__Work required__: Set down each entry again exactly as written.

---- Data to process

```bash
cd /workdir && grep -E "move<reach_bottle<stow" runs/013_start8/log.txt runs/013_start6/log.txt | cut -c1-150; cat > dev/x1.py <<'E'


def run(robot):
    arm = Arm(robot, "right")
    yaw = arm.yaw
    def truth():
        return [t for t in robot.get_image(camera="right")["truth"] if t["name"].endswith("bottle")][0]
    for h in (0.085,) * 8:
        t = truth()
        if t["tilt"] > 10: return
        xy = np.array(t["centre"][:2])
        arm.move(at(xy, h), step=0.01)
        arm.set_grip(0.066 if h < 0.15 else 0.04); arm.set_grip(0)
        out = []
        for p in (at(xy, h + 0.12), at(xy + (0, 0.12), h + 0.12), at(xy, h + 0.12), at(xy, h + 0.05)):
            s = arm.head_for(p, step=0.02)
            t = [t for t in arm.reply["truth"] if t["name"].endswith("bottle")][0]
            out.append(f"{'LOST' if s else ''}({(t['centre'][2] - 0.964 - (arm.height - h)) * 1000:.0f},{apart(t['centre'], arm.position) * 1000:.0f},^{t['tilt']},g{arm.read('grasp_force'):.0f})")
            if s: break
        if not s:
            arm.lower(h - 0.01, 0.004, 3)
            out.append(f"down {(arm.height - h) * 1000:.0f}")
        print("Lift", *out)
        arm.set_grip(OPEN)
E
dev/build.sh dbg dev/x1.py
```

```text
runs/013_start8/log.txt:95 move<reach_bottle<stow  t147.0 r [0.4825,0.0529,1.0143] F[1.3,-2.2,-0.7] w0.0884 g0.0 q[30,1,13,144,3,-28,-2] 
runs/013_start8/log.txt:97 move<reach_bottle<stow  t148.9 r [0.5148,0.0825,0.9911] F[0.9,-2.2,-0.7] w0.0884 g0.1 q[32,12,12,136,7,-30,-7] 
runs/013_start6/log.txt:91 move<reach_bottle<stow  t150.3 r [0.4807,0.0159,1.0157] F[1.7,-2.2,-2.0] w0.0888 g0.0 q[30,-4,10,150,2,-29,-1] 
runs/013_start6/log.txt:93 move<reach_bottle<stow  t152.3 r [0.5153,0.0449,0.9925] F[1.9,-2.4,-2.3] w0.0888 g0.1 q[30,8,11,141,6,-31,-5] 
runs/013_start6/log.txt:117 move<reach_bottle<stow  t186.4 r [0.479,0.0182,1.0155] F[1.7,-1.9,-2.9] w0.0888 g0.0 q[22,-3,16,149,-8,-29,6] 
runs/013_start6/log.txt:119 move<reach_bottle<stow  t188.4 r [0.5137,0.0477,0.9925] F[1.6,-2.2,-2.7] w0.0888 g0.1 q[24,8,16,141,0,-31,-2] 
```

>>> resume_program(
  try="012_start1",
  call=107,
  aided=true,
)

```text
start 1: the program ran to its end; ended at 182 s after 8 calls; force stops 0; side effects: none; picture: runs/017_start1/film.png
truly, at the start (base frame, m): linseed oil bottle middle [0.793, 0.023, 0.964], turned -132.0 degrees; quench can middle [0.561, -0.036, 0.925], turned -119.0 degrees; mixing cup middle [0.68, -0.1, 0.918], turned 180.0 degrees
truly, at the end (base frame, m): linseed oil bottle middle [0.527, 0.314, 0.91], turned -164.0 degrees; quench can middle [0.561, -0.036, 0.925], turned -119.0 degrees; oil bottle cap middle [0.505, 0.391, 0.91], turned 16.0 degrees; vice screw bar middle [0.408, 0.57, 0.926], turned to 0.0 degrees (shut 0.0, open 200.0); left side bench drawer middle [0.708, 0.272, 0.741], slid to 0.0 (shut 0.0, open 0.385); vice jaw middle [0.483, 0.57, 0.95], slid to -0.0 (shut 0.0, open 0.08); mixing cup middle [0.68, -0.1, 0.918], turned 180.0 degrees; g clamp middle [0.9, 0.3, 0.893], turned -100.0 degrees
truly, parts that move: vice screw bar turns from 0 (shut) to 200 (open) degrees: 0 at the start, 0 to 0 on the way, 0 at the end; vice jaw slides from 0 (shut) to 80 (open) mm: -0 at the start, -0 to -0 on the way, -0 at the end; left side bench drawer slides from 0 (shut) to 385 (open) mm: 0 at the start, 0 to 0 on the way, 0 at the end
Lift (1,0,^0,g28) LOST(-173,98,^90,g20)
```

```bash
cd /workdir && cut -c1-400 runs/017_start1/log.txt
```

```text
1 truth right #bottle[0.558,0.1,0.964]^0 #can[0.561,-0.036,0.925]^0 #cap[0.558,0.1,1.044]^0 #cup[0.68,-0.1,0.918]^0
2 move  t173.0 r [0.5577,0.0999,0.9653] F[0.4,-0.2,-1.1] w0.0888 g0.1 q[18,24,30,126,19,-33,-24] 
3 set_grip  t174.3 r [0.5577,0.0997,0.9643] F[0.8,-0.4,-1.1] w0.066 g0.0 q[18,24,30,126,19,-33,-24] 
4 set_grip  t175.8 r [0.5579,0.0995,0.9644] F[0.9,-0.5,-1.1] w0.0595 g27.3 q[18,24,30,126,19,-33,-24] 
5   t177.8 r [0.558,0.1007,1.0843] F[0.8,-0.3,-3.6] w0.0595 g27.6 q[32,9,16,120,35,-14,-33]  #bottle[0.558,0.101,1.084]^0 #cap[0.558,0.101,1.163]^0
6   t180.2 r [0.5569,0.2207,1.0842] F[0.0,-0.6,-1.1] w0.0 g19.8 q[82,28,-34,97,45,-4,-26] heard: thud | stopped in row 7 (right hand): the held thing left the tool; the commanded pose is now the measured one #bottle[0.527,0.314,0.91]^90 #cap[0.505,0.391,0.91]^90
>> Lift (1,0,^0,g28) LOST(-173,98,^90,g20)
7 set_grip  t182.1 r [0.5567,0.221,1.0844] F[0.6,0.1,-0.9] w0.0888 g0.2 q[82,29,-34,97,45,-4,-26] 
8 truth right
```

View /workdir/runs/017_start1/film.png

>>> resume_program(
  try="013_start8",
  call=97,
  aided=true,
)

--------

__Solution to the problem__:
```bash
cd /workdir && grep -E "move<reach_bottle<stow" runs/013_start8/log.txt runs/013_start6/log.txt | cut -c1-150; cat > dev/x1.py <<'E'


def run(robot):
    arm = Arm(robot, "right")
    yaw = arm.yaw
    def truth():
        return [t for t in robot.get_image(camera="right")["truth"] if t["name"].endswith("bottle")][0]
    for h in (0.085,) * 8:
        t = truth()
        if t["tilt"] > 10: return
        xy = np.array(t["centre"][:2])
        arm.move(at(xy, h), step=0.01)
        arm.set_grip(0.066 if h < 0.15 else 0.04); arm.set_grip(0)
        out = []
        for p in (at(xy, h + 0.12), at(xy + (0, 0.12), h + 0.12), at(xy, h + 0.12), at(xy, h + 0.05)):
            s = arm.head_for(p, step=0.02)
            t = [t for t in arm.reply["truth"] if t["name"].endswith("bottle")][0]
            out.append(f"{'LOST' if s else ''}({(t['centre'][2] - 0.964 - (arm.height - h)) * 1000:.0f},{apart(t['centre'], arm.position) * 1000:.0f},^{t['tilt']},g{arm.read('grasp_force'):.0f})")
            if s: break
        if not s:
            arm.lower(h - 0.01, 0.004, 3)
            out.append(f"down {(arm.height - h) * 1000:.0f}")
        print("Lift", *out)
        arm.set_grip(OPEN)
E
dev/build.sh dbg dev/x1.py
```

```text
runs/013_start8/log.txt:95 move<reach_bottle<stow  t147.0 r [0.4825,0.0529,1.0143] F[1.3,-2.2,-0.7] w0.0884 g0.0 q[30,1,13,144,3,-28,-2] 
runs/013_start8/log.txt:97 move<reach_bottle<stow  t148.9 r [0.5148,0.0825,0.9911] F[0.9,-2.2,-0.7] w0.0884 g0.1 q[32,12,12,136,7,-30,-7] 
runs/013_start6/log.txt:91 move<reach_bottle<stow  t150.3 r [0.4807,0.0159,1.0157] F[1.7,-2.2,-2.0] w0.0888 g0.0 q[30,-4,10,150,2,-29,-1] 
runs/013_start6/log.txt:93 move<reach_bottle<stow  t152.3 r [0.5153,0.0449,0.9925] F[1.9,-2.4,-2.3] w0.0888 g0.1 q[30,8,11,141,6,-31,-5] 
runs/013_start6/log.txt:117 move<reach_bottle<stow  t186.4 r [0.479,0.0182,1.0155] F[1.7,-1.9,-2.9] w0.0888 g0.0 q[22,-3,16,149,-8,-29,6] 
runs/013_start6/log.txt:119 move<reach_bottle<stow  t188.4 r [0.5137,0.0477,0.9925] F[1.6,-2.2,-2.7] w0.0888 g0.1 q[24,8,16,141,0,-31,-2] 
```

>>> resume_program(
  try="012_start1",
  call=107,
  aided=true,
)

```text
start 1: the program ran to its end; ended at 182 s after 8 calls; force stops 0; side effects: none; picture: runs/017_start1/film.png
truly, at the start (base frame, m): linseed oil bottle middle [0.793, 0.023, 0.964], turned -132.0 degrees; quench can middle [0.561, -0.036, 0.925], turned -119.0 degrees; mixing cup middle [0.68, -0.1, 0.918], turned 180.0 degrees
truly, at the end (base frame, m): linseed oil bottle middle [0.527, 0.314, 0.91], turned -164.0 degrees; quench can middle [0.561, -0.036, 0.925], turned -119.0 degrees; oil bottle cap middle [0.505, 0.391, 0.91], turned 16.0 degrees; vice screw bar middle [0.408, 0.57, 0.926], turned to 0.0 degrees (shut 0.0, open 200.0); left side bench drawer middle [0.708, 0.272, 0.741], slid to 0.0 (shut 0.0, open 0.385); vice jaw middle [0.483, 0.57, 0.95], slid to -0.0 (shut 0.0, open 0.08); mixing cup middle [0.68, -0.1, 0.918], turned 180.0 degrees; g clamp middle [0.9, 0.3, 0.893], turned -100.0 degrees
truly, parts that move: vice screw bar turns from 0 (shut) to 200 (open) degrees: 0 at the start, 0 to 0 on the way, 0 at the end; vice jaw slides from 0 (shut) to 80 (open) mm: -0 at the start, -0 to -0 on the way, -0 at the end; left side bench drawer slides from 0 (shut) to 385 (open) mm: 0 at the start, 0 to 0 on the way, 0 at the end
Lift (1,0,^0,g28) LOST(-173,98,^90,g20)
```

```bash
cd /workdir && cut -c1-400 runs/017_start1/log.txt
```

```text
1 truth right #bottle[0.558,0.1,0.964]^0 #can[0.561,-0.036,0.925]^0 #cap[0.558,0.1,1.044]^0 #cup[0.68,-0.1,0.918]^0
2 move  t173.0 r [0.5577,0.0999,0.9653] F[0.4,-0.2,-1.1] w0.0888 g0.1 q[18,24,30,126,19,-33,-24] 
3 set_grip  t174.3 r [0.5577,0.0997,0.9643] F[0.8,-0.4,-1.1] w0.066 g0.0 q[18,24,30,126,19,-33,-24] 
4 set_grip  t175.8 r [0.5579,0.0995,0.9644] F[0.9,-0.5,-1.1] w0.0595 g27.3 q[18,24,30,126,19,-33,-24] 
5   t177.8 r [0.558,0.1007,1.0843] F[0.8,-0.3,-3.6] w0.0595 g27.6 q[32,9,16,120,35,-14,-33]  #bottle[0.558,0.101,1.084]^0 #cap[0.558,0.101,1.163]^0
6   t180.2 r [0.5569,0.2207,1.0842] F[0.0,-0.6,-1.1] w0.0 g19.8 q[82,28,-34,97,45,-4,-26] heard: thud | stopped in row 7 (right hand): the held thing left the tool; the commanded pose is now the measured one #bottle[0.527,0.314,0.91]^90 #cap[0.505,0.391,0.91]^90
>> Lift (1,0,^0,g28) LOST(-173,98,^90,g20)
7 set_grip  t182.1 r [0.5567,0.221,1.0844] F[0.6,0.1,-0.9] w0.0888 g0.2 q[82,29,-34,97,45,-4,-26] 
8 truth right
```

View /workdir/runs/017_start1/film.png

>>> resume_program(
  try="013_start8",
  call=97,
  aided=true,
)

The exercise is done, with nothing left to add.